Introduction
If you’re thinking that the biryani figures prominently within the Hyderabadi’s culinary outings, you would not be mistaken. It’s the most cost-effective source of protein you’ll be able to find within the city – succulent pieces of meat and lots of flavoured rice, all available for the value of Rs 150 (or sometimes even lesser) at a median restaurant. If you continue to think that this can be an excessive amount to procure a one-time meal, then there’s the “other” biryani, popularly called the Kalyani biryani.
Often served at hole-in-the-wall style set-ups, not many from outside Hyderabad are aware of this biryani variant available within the city. Kalyani is taken into account to be the poorer cousin of the Hyderabadi dum biryani. It’s available at outlets for as cheap as Rs 80 because these aren’t your typical chicken or mutton varietIes, but are fabricated from buffalo meat. It is sometimes called ‘buff biryani’ at the outlets, to underline the same fact.
One has to do their research before starting on a probe for the Kalyani. Hardly do the restaurants serving the dish put up boards advertising the very fact on the road, and neither does this item figure within the must-to-eat tourist lists.
If one asks a cashier sitting inside a restaurant about the origin of the name of this dish, he or she might check with you about the politics of food, and tell you in an exceedingly hushed voice that “Kalyani” is the code word used rather than beef (though it refers to buffalo meat and not cow meat).
A Royal Lineage Of A Royal Dish
Biryani is commonly treated as a royal dish, belonging to the elite, given its diverse ingredients and rich flavours. However, we believe that there’s a biryani for everybody and well, that’s how we stumbled upon this poor man’s biryani from Hyderabad. The Kalyani biryani hides its association with the Nawabs of Bidar in its aromatic infusion of rice and protein. Legend has it that the biryani derived its name from the Kalyani Nawabs who travelled from Bidar to Hyderabad within the 18th century.
The fitting of the Kalyani Nawab ki Deori (haveli) by the Nawabs, who belonged to the Basavakalyan region, which was part of the old Hyderabad State, played a significant role in the invention of this interesting biryani variety. While the haveli was known for extending remarkable courtesy and generosity towards the travellers who stopped by, especially from Bidar, it was the acquisition of Hyderabad by the Indian government under Operation Polo in 1948 that the Kalyani Nawabs lost all control.
The Deori that earlier served chicken and mutton Kalyani biryani to its guests twice every day in large quantities started trying to find cheaper ways of providing identical hospitality. Since the visitors continued to flock to the ‘Deori’ and therefore the finances were dwindling, one of the cooks of the royal kitchen decided to exchange the chicken/mutton with buffalo meat. That’s how the buff biryani, also referred to as Kalyani biryani, rose to fame as a cheaper alternative to the otherwise rich and expensive dum biryanis. Although the protein was substituted with buffalo meat, it had been often considered to be beef biryani and euphemisms like Kalyani started being employed for relating beef-based dishes. It is important to note that beef is cow meat and not buffalo meat.

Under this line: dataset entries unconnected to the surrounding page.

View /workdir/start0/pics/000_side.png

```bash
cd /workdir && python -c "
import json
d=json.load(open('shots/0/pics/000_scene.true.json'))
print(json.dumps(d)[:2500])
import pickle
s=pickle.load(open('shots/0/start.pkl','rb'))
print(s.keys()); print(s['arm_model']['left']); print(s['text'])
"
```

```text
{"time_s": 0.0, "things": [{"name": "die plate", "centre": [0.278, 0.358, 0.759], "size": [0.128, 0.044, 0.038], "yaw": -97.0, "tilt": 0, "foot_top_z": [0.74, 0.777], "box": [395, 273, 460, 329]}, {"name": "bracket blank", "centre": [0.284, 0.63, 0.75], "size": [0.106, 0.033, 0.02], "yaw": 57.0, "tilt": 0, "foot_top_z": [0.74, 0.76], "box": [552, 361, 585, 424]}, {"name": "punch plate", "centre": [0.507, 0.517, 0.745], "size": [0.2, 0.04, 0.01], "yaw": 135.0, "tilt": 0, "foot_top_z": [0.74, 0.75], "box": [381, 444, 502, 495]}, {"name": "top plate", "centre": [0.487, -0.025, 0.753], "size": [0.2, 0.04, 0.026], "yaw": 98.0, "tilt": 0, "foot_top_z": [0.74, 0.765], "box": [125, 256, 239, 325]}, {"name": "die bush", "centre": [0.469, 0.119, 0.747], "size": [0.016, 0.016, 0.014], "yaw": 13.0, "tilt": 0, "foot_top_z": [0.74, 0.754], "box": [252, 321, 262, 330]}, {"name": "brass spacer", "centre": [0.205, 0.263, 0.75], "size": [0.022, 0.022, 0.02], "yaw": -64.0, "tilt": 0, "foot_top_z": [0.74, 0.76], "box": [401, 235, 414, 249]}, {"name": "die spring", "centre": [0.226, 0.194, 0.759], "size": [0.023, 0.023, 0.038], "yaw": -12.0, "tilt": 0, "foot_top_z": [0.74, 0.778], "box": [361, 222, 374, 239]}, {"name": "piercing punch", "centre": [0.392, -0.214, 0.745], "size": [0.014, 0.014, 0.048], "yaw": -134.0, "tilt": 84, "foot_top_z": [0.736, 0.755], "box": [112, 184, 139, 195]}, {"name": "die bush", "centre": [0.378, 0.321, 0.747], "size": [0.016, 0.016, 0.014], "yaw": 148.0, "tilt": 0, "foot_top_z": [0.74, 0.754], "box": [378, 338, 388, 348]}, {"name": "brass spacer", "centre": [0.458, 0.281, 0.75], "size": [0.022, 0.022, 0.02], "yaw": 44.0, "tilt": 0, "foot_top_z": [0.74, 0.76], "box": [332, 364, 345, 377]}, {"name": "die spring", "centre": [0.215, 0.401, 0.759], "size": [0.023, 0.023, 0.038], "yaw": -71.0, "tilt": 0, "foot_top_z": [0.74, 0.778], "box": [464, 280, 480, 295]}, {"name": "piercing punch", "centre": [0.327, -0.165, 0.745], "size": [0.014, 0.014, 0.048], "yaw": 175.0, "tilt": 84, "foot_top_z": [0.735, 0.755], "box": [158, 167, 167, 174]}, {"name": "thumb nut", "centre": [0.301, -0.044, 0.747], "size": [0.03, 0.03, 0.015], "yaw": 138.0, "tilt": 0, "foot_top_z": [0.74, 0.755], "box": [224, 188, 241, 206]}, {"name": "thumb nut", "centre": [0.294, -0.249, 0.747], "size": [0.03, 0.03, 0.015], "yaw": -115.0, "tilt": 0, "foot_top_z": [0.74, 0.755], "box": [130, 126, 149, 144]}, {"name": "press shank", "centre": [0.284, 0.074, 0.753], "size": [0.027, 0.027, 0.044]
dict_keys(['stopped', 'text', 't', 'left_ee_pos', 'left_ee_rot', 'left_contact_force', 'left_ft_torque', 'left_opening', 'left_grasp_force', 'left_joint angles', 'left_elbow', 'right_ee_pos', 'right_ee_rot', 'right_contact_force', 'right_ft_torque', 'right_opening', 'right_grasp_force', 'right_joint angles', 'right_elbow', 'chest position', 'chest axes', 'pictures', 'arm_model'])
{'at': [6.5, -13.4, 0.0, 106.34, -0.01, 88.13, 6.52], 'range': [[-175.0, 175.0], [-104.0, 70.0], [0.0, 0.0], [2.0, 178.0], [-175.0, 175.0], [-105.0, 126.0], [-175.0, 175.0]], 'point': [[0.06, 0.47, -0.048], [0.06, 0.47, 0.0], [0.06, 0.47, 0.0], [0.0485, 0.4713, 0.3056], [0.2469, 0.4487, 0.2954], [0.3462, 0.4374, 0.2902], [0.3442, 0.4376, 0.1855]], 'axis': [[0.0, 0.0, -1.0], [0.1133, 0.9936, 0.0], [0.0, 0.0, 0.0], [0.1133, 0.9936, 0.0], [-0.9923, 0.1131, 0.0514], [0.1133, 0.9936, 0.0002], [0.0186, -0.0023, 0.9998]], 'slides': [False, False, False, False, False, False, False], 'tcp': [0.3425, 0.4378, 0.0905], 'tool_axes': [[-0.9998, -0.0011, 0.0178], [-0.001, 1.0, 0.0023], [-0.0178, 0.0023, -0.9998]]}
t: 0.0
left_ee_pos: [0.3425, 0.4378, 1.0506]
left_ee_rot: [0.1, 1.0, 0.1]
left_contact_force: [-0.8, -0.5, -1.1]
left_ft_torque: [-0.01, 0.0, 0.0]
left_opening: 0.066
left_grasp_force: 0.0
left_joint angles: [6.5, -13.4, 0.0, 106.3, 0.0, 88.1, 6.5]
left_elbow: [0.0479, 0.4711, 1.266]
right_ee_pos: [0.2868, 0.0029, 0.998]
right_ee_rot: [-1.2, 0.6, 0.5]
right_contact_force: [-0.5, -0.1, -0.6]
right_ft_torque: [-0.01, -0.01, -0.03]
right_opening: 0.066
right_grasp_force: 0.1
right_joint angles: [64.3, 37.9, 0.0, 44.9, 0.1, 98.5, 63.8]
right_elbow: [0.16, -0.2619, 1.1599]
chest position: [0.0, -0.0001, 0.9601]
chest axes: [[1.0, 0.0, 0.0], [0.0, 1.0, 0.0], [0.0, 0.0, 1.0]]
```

Today, you’ll find hole-in-the-wall eateries with no clear signage or directions on the maps, serving Kalyani biryani at an inexpensive price of INR 80 in Hyderabad. The foremost famous is the one started by Dawood, one of every one of the cooks from the age of Nawabs of Kalyan, who founded a shop under the name of Original Kalyani Biryani within the Murgi Chowk behind Charminar. This happened within the late 1940s when cooks displayed to open their outlets to serve this buffalo meat, onions, tomatoes and rice combination for reasonable stakes as critical the close cousin, Hyderabadi dum biryani.
You may not find expensive spices like saffron and therefore the rich chicken and meat proteins, but the shack-like tiny eateries have managed to stay the legacy of this other biryani alive within the heart of its birthplace, in the face of the recognition of Hyderabadi dum biryani.